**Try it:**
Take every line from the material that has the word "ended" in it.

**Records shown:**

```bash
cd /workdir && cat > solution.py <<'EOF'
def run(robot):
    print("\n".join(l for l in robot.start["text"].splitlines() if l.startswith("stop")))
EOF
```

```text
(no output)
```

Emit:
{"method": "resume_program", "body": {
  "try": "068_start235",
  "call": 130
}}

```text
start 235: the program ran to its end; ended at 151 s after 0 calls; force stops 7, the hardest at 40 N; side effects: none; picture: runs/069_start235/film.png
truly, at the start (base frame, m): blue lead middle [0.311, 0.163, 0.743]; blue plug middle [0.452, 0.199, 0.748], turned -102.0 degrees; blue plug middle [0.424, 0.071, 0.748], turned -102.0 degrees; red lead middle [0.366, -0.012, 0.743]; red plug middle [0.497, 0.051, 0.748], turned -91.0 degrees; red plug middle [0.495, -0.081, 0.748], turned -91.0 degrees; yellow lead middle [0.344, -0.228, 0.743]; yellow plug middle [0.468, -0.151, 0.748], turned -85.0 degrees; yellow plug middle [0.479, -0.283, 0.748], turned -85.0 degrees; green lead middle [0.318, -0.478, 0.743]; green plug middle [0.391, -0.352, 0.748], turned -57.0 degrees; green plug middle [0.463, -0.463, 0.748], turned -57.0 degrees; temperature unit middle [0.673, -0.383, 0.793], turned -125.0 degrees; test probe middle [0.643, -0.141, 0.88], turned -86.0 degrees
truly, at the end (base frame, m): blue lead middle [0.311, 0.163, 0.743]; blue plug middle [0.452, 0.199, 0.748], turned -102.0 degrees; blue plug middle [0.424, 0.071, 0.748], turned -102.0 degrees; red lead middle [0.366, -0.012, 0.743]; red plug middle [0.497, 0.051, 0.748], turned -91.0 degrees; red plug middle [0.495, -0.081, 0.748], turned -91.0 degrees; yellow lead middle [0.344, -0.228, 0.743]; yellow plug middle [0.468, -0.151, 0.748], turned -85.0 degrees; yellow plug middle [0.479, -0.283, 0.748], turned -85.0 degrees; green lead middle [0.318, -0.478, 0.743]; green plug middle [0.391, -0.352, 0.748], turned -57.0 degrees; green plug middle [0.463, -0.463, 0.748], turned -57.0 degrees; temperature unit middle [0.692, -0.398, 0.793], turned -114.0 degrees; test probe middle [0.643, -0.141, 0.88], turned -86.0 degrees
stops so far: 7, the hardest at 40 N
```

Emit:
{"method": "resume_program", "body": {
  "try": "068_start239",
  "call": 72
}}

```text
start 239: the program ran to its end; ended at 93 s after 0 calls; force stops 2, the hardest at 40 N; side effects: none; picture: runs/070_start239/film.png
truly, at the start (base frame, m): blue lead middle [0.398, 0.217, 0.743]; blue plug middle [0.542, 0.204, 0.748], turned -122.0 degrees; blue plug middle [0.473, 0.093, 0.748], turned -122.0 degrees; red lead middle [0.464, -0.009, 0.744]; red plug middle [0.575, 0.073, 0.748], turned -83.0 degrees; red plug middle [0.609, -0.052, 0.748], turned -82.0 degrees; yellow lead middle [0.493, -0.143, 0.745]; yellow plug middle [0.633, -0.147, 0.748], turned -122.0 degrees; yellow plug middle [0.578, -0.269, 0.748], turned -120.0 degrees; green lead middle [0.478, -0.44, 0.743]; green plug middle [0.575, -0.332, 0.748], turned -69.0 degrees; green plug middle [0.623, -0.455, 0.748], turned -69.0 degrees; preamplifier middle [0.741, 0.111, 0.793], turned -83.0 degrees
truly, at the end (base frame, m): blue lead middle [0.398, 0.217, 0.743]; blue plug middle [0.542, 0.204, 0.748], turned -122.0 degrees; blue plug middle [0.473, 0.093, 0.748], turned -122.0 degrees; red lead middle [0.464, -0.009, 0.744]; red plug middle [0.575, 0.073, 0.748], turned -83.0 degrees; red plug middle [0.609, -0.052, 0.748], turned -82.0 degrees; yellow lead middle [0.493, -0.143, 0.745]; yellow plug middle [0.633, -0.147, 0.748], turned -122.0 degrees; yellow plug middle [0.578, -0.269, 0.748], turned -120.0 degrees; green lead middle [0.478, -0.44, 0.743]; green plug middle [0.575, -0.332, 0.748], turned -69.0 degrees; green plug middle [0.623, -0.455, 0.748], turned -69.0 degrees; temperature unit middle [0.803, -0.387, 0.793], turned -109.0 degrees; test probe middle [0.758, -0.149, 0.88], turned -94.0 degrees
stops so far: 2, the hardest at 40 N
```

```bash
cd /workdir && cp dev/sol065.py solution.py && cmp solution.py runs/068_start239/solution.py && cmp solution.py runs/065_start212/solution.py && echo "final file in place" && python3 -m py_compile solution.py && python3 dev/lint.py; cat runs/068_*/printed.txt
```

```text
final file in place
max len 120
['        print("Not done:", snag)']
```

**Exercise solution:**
start 235: the program ran to its end; ended at 151 s after 0 calls; force stops 7, the hardest at 40 N; side effects: none; picture: runs/069_start235/film.png
start 239: the program ran to its end; ended at 93 s after 0 calls; force stops 2, the hardest at 40 N; side effects: none; picture: runs/070_start239/film.png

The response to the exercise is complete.